Dear Professor Gates:
I have been tracing my family tree on Ancestry.com and I found out that my second great-aunt, Nannie Crenshaw, was killed in Wayne County, Mich., in 1920. If I want to find out if her killer was charged and convicted, what steps should I take next? I have sent you her death certificate. —Adrienne Rose
When we read your late relative’s death certificate, we saw the tragic circumstances of Nannie Crenshaw’s death in Detroit on April 12, 1920: a compound skull fracture listed as the result of a homicide. She was only 38 years old, single, black and working as a stenographer for “JD Baily.” How hard her untimely death must have been for those she left behind!
That being said, there are a number of ways to search for information about the murder of a relative decades in the past. One of the simplest ways to gather information is to search historical newspapers. Press accounts of homicides often contain names of witnesses and suspects. In addition, some newspapers followed trials and reported on convictions and punishments.

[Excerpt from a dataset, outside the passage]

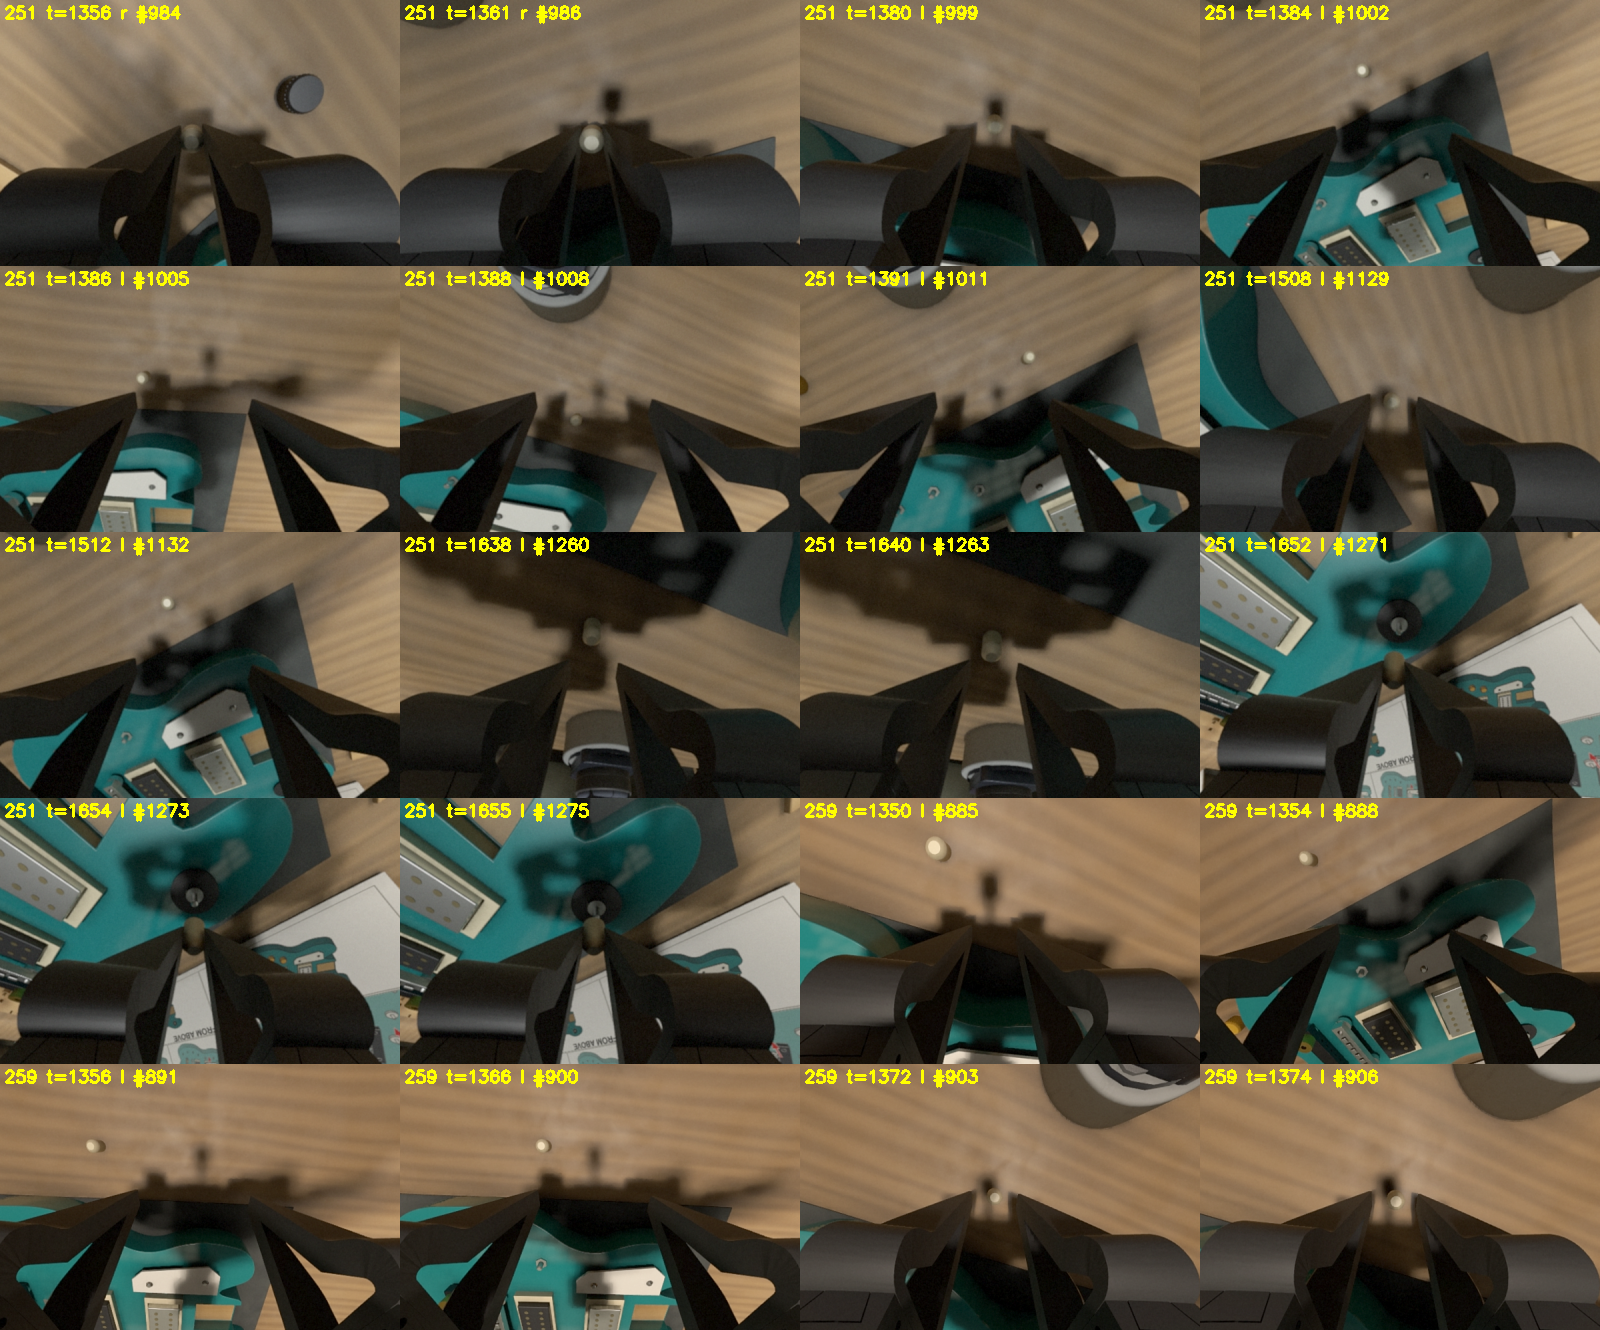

Was Her Death Covered in the Press?
Additionally, the Library of Michigan holds Detroit newspapers active in 1920, which can be searched. Typically, we would also advise, in the case of an African-American death, a search of historically black newspapers. It is worth noting, however, that two of the major black papers for the Detroit area—the Detroit Plaindealer (1883-1894) and the Michigan Chronicle (1936-present)—were not in circulation at the time of Crenshaw’s death.
Our own historical-newspaper search did not turn up anything on Crenshaw. Even after using variant spellings and search terms, we could not locate a record of the homicide in Detroit.
We then noted that the death record identified Crenshaw’s place of birth as Portsmouth, Ohio, and her mother and father’s place of birth as Glasgow, Ky. We considered the possibility that a report of the murder was included in the local newspaper. Since she had been a resident of Detroit for only five months before her death, a paper from a place where she would have been more well-known might have reported the homicide, we reasoned.
NewspaperArchive.com maintains databases for six newspapers in Portsmouth. However, we did not turn up an article on the homicide there, either. You may have more luck on your own with newspapers in Glasgow, but there is always the possibility that the murder was not reported in the local newspaper.
Sadly, given the sheer volume of murders at the time, it might have been difficult for the newspapers to get around to reporting them all. Between 1920 and 1930, Detroit recorded 1,284 homicides, with one of the highest murder rates in the nation, according to Hour Detroit magazine. In fact, the era in which your second great-aunt lived was characterized by great social turmoil. Its backdrop was the Great Migration, an early-20th-century exodus of millions of African Americans from the Jim Crow South to Northern cities that increased Detroit’s black population by nearly 2,000 percent between 1910 and 1930.
Reaction to the demographic tide wasn’t always welcoming: Historians estimate that there may have been as many as 875,000 Ku Klux Klan members residing in Michigan in the 1920s. A police force stacked with white Southerners who were hired to keep “black residents in check” added to the racial tension flooding the city. Hopefully, racism didn’t impede progress on her homicide case.
How Can One Find Police or Court Records From 1920?
This is not to say that you shouldn’t bother to search police and court records for any documentation of the case. If the Detroit Police Department was unable to solve the murder of Nannie Crenshaw, a cold-case file may exist. For information on it, you could contact the Police Department. To determine which precinct would be most likely to possess the file, you would first need to determine where 50 Grant Ct., the residence listed on Nannie Crenshaw’s death certificate, was located. There is a Grant Court in Macomb, Mich., a western suburb of Detroit; however, you could also look at historical maps of Detroit to see if the city had its own Grant Court at the time.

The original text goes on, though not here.